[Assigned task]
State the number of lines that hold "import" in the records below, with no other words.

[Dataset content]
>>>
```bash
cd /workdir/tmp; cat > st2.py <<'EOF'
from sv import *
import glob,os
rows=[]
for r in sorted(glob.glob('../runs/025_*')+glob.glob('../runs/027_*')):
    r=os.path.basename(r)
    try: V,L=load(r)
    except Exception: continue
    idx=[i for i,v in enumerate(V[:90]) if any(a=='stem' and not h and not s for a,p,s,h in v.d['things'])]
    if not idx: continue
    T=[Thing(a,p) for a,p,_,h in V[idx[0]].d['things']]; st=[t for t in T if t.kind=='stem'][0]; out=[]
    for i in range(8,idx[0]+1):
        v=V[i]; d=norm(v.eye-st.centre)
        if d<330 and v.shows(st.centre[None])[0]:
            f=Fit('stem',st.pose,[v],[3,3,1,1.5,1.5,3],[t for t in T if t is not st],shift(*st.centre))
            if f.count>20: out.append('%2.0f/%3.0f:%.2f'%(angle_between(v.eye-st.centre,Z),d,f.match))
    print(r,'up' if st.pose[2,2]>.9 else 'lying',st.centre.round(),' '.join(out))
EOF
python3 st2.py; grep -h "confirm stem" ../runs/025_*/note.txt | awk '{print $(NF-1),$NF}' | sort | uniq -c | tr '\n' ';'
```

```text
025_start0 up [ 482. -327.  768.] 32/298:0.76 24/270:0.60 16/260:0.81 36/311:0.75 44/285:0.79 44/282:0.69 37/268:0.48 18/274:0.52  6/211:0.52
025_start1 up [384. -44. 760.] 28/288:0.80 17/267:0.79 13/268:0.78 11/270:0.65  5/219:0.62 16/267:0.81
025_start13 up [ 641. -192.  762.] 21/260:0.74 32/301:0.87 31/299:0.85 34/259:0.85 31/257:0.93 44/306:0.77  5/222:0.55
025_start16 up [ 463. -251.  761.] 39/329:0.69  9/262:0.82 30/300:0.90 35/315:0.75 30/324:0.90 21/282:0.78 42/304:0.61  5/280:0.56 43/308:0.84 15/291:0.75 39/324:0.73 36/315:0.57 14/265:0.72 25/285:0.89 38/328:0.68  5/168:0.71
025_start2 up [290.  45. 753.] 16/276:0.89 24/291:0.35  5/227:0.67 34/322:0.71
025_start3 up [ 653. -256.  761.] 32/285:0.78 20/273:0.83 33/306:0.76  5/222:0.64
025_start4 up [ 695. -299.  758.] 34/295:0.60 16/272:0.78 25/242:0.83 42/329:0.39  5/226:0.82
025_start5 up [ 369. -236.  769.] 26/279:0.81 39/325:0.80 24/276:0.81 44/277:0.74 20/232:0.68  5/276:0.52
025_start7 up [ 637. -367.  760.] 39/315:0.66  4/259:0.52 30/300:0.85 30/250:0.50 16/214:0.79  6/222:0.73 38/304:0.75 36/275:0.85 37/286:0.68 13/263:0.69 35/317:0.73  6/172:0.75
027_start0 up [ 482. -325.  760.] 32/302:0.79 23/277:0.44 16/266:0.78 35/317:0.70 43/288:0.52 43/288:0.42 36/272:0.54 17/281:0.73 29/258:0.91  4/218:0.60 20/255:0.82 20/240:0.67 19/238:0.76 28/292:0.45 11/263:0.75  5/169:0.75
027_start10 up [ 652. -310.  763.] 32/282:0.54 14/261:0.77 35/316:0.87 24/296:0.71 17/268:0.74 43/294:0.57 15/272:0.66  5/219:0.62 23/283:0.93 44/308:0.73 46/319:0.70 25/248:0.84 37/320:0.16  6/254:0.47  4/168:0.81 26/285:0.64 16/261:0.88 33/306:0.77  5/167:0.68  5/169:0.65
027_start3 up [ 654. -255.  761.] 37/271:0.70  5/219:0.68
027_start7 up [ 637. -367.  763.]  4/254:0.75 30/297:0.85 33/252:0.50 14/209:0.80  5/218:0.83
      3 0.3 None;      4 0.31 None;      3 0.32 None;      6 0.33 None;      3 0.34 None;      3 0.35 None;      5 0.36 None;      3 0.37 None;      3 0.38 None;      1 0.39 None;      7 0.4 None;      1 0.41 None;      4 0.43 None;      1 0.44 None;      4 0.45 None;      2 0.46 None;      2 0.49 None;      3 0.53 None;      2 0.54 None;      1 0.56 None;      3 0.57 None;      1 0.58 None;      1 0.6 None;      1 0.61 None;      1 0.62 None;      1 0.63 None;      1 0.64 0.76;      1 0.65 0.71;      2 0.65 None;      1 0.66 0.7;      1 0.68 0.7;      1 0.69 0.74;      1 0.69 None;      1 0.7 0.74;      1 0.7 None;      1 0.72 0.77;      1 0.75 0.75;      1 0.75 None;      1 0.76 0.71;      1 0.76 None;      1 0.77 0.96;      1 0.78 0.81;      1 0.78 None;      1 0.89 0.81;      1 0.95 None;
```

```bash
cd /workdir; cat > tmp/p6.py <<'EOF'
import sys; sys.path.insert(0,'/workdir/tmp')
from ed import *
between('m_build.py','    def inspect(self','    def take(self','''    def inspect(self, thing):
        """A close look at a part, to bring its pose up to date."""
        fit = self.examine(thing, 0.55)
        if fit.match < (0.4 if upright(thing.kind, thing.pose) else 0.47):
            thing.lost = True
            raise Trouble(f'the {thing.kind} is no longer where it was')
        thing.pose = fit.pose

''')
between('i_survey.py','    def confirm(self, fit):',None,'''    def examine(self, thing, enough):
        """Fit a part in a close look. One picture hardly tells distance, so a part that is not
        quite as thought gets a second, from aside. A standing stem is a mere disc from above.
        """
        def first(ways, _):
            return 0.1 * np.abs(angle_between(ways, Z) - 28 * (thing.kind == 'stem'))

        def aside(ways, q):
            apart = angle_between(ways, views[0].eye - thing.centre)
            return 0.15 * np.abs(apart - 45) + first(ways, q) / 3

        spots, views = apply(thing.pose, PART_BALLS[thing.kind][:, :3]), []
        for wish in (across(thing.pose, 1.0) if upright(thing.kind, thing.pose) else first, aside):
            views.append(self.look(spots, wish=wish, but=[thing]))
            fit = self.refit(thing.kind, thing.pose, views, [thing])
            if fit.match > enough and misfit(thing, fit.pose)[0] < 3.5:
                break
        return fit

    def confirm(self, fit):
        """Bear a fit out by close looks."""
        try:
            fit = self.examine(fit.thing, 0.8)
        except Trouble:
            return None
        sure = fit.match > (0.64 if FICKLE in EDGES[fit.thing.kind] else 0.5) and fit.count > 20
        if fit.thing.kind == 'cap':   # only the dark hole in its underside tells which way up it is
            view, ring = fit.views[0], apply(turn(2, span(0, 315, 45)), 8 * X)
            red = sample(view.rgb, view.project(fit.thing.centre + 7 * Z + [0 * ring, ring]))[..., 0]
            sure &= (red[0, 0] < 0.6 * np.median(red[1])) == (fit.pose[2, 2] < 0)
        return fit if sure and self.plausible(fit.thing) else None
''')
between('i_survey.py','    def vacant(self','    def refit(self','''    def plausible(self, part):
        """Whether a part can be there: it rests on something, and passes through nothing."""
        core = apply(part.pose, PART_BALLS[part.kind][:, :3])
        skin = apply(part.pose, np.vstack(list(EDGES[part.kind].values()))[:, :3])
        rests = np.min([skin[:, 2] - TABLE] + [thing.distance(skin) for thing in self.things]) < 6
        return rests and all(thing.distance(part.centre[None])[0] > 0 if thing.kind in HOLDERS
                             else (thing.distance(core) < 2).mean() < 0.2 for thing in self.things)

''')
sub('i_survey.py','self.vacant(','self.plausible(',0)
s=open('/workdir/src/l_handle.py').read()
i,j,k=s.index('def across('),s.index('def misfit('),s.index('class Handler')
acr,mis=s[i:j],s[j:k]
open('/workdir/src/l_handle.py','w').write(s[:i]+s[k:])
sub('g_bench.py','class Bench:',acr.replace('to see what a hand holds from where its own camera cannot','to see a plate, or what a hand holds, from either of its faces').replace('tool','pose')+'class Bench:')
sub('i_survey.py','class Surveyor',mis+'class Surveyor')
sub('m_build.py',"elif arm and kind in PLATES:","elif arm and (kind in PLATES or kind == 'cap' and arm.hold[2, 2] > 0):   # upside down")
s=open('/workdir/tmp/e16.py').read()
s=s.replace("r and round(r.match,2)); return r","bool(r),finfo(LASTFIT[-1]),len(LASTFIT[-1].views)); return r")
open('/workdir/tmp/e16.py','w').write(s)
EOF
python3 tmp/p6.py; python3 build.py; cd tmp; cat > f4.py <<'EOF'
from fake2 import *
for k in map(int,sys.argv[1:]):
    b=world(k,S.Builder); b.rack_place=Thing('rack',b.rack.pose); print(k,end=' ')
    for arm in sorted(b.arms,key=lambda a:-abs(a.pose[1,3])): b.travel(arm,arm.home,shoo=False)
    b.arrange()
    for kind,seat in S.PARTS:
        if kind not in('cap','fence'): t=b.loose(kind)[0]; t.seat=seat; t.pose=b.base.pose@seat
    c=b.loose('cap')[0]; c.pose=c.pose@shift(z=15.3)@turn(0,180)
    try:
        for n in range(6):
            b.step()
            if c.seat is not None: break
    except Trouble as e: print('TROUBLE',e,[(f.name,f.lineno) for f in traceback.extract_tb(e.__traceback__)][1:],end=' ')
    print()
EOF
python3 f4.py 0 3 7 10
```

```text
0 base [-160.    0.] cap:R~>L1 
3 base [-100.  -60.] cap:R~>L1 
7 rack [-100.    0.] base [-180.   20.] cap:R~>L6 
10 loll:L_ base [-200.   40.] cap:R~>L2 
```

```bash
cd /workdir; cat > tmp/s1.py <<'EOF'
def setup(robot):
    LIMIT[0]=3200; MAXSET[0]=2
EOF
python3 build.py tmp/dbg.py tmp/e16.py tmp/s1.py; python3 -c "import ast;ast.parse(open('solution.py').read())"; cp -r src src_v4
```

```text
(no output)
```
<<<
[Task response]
6